During the 2017 experiment, an ultra-thin film made of organic molecules was sandwiched between two highly reflective mirrors, and this setup was further subjected to a 35 femtosecond (10⁻¹⁵ seconds) laser blast. This intense light-matter interaction led to the formation of a superfluid.


“The extraordinary observation in our work is that we have demonstrated that superfluidity can also occur at room temperature, under ambient conditions, using light-matter particles called polaritons.”

Daniele Sanvitto, Researcher, CNR Nanotec

According to the researchers, “the photons interact with electron-hole pairs, called excitons, in a semiconductor. These excitons impose a dipole moment, which is combined with the dipole of the electromagnetic field, and couples strongly the excitons and the photons. The final result is a polariton, considered a quasiparticle, composed of half-light and half matter, which behaves as a Bose-Einstein condensate or superfluid, even at room temperature.”

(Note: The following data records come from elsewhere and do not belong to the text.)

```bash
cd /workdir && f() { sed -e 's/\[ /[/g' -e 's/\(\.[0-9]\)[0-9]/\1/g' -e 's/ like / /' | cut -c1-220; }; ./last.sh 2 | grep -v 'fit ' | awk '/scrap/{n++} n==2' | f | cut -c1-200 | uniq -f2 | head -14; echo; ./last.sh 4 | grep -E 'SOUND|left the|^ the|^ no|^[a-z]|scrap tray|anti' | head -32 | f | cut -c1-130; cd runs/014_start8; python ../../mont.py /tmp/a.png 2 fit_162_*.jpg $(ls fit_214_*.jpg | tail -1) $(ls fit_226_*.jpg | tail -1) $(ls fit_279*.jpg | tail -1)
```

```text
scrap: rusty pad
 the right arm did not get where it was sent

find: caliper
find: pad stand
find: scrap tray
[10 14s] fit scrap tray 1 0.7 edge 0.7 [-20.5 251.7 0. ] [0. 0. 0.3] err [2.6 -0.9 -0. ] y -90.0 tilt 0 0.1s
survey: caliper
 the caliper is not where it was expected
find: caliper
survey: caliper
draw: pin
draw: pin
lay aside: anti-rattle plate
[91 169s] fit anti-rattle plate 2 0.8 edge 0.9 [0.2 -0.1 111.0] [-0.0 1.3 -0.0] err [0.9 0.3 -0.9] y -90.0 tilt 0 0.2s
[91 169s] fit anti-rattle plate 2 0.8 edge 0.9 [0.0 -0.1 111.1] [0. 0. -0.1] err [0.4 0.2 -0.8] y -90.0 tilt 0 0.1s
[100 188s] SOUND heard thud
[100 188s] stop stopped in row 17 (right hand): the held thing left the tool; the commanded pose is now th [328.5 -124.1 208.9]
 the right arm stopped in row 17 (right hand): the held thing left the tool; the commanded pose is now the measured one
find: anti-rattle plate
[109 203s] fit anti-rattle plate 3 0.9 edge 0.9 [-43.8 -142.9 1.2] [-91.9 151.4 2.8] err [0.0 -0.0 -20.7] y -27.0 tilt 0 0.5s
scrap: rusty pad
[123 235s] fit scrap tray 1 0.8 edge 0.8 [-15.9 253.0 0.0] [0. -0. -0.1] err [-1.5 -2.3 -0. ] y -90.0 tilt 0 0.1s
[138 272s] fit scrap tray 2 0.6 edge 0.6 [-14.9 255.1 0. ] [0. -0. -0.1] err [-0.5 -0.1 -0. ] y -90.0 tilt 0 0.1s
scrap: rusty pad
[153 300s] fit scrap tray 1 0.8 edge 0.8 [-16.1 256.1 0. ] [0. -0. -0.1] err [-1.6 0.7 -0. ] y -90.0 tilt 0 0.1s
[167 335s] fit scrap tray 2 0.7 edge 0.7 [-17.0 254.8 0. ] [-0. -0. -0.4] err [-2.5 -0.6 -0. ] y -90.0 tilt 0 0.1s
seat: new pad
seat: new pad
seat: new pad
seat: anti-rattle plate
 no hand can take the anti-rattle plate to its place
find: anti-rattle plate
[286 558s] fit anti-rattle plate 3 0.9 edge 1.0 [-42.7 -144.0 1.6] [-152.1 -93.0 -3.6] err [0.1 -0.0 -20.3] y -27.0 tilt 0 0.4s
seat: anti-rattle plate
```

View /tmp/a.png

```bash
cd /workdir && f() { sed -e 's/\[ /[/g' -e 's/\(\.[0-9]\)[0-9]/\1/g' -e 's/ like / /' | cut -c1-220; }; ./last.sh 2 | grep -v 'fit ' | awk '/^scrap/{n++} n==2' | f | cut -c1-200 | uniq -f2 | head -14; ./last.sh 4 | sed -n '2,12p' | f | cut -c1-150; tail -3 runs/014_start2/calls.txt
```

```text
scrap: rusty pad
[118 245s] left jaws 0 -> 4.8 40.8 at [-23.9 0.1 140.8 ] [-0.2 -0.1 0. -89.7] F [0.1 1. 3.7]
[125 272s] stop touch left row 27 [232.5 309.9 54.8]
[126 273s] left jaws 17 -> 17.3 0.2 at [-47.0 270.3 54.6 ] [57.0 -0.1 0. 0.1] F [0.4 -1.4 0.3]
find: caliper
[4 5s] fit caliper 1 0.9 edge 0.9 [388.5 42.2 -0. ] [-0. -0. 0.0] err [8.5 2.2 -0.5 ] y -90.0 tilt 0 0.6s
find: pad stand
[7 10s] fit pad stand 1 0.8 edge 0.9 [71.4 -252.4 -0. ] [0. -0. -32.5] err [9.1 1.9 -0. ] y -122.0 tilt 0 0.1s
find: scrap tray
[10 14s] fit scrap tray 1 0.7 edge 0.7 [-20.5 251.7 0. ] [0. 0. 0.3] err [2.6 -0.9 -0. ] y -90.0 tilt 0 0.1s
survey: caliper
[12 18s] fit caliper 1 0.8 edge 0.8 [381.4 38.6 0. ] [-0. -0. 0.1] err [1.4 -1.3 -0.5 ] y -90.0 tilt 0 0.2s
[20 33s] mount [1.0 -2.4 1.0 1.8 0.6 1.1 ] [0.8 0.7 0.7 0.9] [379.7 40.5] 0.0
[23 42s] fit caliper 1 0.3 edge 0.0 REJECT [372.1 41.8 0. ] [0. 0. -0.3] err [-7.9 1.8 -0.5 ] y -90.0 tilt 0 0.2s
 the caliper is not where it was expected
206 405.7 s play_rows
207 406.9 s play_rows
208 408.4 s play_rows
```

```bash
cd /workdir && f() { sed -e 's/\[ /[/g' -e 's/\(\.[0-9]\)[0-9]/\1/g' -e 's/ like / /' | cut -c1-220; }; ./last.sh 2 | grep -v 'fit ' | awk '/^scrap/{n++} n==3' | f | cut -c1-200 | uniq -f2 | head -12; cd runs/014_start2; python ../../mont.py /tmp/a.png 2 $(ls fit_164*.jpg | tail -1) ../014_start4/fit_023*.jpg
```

This BEC is also referred to as Liquid light.

They further add that “In this way, we can combine the properties of photons such as their light effective mass and fast velocity, with strong interactions due to the electrons within the molecules. Under normal conditions, a fluid ripples and whirls around anything that interferes with its flow. In a superfluid, this turbulence is suppressed around obstacles, causing the flow to continue on its way unaltered”.

Possible applications of liquid light

Source: Umberto/Unsplash

The production of liquid light at room temperature promises interesting developments in the field of electronics, healthcare, data science, and many other domains:

  • The number of transistors installed on a semiconductor chip is widely described as increasing by a factor of two every two years (also known as Moore’s law). This growth is necessary to meet the growing demands in increased speed needed for fast data transfer. In 2016, researchers at the University of Cambridge created a polariton switch capable of conducting electro-optical signals at high speed. This liquid light-based device has the potential to overcome the physical and technical limitations faced with current transistor chips. 
  • A research paper titled Phenomenological consequences of superfluid dark matter with baryon-phonon coupling, published in September 2018, theorizes that dark matter (85% matter in the universe is dark matter) is also superfluid. If this theory is proven correct, then there is a possibility that further research on liquid light (which is also a superfluid) may increase our understanding of dark matter and dark energy.
  • There is a possibility that liquid light could be stored and saved for later use, this would have huge applications because, at present, electric current can not be easily stored in large amounts. Electricity needs to be continuously produced and used, which is a limiting factor in developing more sustainable energy system. Therefore, the ability to store electric power at room temperature could prove invaluable in the development of more sustainable energy sources. 
  • Researchers from CNR Institute and Polytechnique Montréal also suggest that liquid light technology could lead to the development of more advanced and efficient versions of laser-based equipment, computers, solar panels, and LED-based electronic appliances. 

From quantum statistics to quantum computers, our knowledge of BECs and liquid light has come a long way, but will this charged superfluid ever be able to become an effective and mainstream solution for our energy needs? The answer lies in the future.